Trump Introduces IRA Plan for Employees Without 401(k)s

President Donald Trump signed an executive order on Thursday to introduce a government-sponsored retirement plan for the estimated 56 million Americans who cannot access a 401(k) or equivalent at work.
The order directs the launch of a new website, TrumpIRA.gov, that will provide eligible workers with a path to building retirement savings. In particular, the executive order noted that small business workers, part-time workers, independent contractors and the self-employed “face unnecessary barriers to saving for retirement.”
Starting next January, workers without retirement plans will be able to use the platform to research and enroll in portable, “high-quality, low-cost, independent IRAs.” The program is modeled after MyRA, the government-sponsored retirement account program established in 2015 under President Barack Obama. The Treasury canceled the MyRA program in 2017 during President Trump’s first term.

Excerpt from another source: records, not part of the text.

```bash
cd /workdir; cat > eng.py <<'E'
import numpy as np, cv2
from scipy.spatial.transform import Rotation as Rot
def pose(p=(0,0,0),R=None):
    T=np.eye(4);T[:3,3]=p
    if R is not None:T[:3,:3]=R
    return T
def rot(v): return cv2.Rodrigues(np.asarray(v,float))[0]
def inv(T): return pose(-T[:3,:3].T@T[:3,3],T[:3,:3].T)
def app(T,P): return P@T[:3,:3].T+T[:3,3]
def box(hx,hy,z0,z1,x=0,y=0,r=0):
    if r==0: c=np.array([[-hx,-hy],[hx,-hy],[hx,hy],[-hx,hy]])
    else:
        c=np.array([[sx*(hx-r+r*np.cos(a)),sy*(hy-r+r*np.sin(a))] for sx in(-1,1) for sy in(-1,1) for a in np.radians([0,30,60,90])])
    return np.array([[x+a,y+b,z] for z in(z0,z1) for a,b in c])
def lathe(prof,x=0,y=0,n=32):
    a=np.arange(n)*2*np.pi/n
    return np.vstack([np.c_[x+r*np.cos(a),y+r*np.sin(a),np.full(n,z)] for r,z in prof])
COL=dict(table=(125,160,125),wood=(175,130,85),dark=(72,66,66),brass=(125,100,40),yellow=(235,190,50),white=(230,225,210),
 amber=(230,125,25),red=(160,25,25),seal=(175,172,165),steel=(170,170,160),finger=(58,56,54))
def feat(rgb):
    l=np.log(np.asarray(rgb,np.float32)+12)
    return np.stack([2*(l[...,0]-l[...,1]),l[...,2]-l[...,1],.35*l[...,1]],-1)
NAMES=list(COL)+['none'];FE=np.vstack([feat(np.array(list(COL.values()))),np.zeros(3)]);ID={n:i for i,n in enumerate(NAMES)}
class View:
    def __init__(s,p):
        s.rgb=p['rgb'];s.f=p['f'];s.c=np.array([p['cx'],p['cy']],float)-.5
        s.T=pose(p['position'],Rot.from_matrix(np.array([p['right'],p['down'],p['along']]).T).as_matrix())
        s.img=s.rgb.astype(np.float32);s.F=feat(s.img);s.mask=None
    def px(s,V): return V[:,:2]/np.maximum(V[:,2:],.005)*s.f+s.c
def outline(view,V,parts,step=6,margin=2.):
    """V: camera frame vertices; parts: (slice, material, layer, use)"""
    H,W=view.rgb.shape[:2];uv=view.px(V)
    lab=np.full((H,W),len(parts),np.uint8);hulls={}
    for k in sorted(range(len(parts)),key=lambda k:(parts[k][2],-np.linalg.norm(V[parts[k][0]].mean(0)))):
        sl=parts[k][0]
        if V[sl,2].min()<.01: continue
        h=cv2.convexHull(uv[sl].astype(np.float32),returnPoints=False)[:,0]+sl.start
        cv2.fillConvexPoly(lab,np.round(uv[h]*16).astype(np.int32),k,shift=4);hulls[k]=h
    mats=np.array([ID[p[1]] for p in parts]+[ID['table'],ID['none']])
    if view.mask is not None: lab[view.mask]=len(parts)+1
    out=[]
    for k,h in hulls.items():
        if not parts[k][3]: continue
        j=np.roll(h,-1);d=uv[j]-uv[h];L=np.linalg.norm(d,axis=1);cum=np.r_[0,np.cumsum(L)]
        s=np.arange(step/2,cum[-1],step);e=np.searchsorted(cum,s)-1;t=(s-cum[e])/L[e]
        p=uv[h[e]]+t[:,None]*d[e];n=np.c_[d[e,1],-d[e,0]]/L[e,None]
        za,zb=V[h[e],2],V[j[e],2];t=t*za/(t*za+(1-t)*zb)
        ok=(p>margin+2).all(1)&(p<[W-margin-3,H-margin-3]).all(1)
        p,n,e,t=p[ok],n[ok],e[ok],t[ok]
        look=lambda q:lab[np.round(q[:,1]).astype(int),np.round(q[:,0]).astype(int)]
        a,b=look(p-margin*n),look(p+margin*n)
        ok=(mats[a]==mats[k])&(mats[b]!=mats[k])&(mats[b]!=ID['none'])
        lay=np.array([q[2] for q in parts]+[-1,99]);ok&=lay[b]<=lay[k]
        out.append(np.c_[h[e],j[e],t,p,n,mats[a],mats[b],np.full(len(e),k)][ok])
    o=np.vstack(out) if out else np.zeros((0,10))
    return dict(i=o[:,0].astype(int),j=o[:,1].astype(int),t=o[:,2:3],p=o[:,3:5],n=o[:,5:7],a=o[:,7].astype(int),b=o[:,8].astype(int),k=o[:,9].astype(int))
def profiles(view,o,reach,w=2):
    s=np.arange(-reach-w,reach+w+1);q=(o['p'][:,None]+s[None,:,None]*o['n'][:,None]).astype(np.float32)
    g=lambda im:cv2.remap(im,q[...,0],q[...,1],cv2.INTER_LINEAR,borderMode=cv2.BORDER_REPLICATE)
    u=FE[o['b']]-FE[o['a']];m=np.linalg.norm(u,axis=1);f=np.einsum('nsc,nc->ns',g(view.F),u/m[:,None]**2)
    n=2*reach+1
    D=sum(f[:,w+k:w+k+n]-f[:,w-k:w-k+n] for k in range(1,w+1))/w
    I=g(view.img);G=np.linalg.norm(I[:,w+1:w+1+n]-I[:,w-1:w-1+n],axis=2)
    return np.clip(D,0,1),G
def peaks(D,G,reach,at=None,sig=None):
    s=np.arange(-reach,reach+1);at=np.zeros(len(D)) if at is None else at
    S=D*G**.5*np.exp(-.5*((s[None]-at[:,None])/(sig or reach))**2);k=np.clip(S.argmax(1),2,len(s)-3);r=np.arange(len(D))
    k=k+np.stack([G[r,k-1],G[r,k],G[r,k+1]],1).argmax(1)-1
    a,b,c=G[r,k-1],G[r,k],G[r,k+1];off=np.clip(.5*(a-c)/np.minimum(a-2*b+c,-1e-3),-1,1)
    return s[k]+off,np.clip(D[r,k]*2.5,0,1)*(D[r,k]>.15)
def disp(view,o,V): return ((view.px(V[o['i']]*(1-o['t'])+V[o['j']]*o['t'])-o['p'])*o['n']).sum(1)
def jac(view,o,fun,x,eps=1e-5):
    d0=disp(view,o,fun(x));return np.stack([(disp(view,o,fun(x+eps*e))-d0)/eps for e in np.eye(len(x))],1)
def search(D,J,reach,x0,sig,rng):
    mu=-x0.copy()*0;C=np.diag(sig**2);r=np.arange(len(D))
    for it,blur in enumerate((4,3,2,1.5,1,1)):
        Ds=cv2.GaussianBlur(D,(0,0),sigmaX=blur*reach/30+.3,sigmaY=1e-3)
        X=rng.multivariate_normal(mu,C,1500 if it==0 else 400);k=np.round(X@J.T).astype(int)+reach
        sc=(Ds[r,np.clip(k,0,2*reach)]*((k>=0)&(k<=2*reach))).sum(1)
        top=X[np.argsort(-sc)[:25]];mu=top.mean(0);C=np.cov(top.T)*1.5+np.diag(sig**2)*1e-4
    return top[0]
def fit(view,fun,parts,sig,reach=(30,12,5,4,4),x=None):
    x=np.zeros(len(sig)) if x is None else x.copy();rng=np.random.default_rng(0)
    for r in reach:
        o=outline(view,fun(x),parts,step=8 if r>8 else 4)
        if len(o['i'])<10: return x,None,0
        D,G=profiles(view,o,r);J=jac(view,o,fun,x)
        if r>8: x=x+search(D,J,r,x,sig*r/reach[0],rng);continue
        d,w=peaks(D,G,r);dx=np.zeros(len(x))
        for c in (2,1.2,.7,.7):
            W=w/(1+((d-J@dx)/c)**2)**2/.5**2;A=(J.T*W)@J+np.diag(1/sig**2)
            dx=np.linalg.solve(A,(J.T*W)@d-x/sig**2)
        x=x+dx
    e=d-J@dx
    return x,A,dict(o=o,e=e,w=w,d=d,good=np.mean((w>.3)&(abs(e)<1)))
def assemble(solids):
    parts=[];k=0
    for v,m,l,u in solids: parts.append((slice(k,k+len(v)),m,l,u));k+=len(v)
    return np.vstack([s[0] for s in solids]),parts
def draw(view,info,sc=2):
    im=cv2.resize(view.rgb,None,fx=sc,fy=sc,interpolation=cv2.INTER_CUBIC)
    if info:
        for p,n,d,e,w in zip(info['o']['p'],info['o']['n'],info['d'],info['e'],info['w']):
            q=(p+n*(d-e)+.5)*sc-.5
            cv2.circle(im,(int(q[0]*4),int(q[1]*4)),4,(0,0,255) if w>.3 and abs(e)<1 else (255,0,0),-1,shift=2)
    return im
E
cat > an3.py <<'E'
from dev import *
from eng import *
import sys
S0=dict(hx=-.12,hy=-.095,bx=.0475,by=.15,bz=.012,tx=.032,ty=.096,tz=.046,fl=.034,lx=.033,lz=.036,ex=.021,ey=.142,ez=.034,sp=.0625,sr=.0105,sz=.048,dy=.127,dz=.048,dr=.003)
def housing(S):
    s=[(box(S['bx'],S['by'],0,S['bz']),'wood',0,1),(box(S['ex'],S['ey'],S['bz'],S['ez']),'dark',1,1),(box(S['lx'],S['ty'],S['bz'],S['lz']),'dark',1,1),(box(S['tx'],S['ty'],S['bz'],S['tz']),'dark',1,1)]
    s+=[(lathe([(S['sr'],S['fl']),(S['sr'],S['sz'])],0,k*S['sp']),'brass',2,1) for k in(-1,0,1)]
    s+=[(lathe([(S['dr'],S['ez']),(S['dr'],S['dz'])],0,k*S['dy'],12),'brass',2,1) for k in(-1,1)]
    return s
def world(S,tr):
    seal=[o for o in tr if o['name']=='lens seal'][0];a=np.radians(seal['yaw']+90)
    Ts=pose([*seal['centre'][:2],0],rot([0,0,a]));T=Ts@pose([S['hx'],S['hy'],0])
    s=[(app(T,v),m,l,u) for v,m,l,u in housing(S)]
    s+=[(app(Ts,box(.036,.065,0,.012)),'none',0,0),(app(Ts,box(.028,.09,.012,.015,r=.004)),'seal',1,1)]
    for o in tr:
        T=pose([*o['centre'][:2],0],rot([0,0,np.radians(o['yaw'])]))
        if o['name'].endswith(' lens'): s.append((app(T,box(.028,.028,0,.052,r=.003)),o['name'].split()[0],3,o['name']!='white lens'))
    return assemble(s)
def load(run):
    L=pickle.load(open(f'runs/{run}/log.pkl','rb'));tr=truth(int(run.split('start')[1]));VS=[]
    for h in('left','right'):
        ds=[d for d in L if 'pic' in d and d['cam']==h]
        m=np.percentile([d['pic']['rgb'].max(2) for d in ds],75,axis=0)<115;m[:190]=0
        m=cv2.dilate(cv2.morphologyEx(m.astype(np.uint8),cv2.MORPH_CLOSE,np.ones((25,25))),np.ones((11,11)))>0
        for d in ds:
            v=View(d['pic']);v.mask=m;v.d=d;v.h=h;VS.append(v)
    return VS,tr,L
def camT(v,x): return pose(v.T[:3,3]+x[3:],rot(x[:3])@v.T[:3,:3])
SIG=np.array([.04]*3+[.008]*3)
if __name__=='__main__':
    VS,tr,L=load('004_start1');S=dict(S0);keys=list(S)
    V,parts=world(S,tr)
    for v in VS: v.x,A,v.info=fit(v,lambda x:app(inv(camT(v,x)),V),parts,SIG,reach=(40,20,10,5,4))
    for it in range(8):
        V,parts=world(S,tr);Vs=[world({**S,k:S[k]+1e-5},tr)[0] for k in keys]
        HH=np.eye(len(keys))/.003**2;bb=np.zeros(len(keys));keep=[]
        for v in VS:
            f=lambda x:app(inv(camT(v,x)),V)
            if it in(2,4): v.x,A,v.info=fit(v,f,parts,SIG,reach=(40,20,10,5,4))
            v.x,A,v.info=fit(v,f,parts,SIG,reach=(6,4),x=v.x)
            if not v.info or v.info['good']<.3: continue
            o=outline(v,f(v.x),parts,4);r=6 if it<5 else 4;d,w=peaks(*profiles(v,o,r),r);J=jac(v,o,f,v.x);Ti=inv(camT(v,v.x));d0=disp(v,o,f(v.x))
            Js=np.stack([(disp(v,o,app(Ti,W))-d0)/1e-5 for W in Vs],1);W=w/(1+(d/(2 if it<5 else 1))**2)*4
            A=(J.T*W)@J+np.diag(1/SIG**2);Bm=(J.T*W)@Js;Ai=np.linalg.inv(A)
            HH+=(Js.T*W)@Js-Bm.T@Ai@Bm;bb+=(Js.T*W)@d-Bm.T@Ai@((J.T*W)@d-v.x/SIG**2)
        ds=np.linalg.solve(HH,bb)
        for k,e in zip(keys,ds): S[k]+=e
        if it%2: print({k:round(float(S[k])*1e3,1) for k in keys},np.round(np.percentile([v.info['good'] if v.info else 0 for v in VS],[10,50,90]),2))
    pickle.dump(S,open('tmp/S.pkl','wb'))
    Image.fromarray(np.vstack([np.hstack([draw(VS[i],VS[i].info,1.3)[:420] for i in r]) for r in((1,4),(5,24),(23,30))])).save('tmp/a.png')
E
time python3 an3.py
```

This new project has a few notable differences from the MyRA system, however. The latter had a maximum balance of only $15,000 and savers could only invest in US Treasury bonds that earned a yield of around 2%.
Employees signing up for retirement accounts through a Trump IRA next year will have more options. The executive order said it would provide “low-cost investments similar to those offered to Federal employees in the Thrift Savings Plan.”
The Thrift Savings Plan, or TSP, works basically like a 401(k) plan for government employees and members of the military. It allows employees to invest in a small selection of diversified, low-cost funds, including passive index funds and target date funds.
One of the biggest selling points of TSP is its very low cost. Charge rates – which cover administrative and financial management costs – range from 0.057% to 0.09%. In contrast, expense ratios for 401(k) mutual funds are 0.29% by 2024, according to the Investment Company Institute, an industry trade association.
Trump’s order states that the “gross in” fee on funds offered in Trump IRAs will be capped at 0.15%.
Free money for some workers, but details are sparse
As with other programs like TrumpRx.gov and Trump Accounts, the executive order left some details to the Treasury Department and Congress to finalize.
At a press conference accompanying the signing, Trump said the new platform will include the Saver’s Match program established by the SECURE 2.0 Act in 2022. Starting next year, the program will replace the existing “savings credit” in the tax code with a 50% contribution equal to $1,000 to IRAs for eligible employees.
Currently, Saver’s Match is aimed specifically at low-wage workers. A maximum of $1,000 is available for people earning up to $20,000 a year, while the benefit is reduced on an income-based scale that provides partial contributions for people earning up to $35,000.
And as with Trump Accounts, investment savings accounts that parents can open for children (and whose children born between Jan. 1, 2025, and Dec. 31, 2028 are eligible for a one-time $1,000 donation from the government), charities will be able to make contributions to employee accounts on their behalf.
The minimum wage raised doubts among many social media users, who pointed out that people earning less than $20,000 may struggle to contribute $2,000, the amount needed to get a full $1,000 match.
Others in the industry expressed more optimism, however. “A proposal that helps close the gap between those with employer-sponsored plans and those without is a meaningful step forward,” said Chris Spence, head of federal government relations and public policy at TIAA, in a statement.
When Trump first talked about the federal retirement plan in his State of the Union address earlier this year, Dan Doonan, executive director of the National Institute on Retirement Security, told Money that it was encouraging to see “broad, bipartisan support for expanding access to retirement savings.”
But how much of this plan can only be implemented by executive order remains to be seen. At a press conference Thursday, the president and director of the White House National Economic Council Kevin Hassett lobbied Congress to raise incomes to make more people eligible for the Saver’s Match. “To take it to the next level, we need congressional approval,” the president said.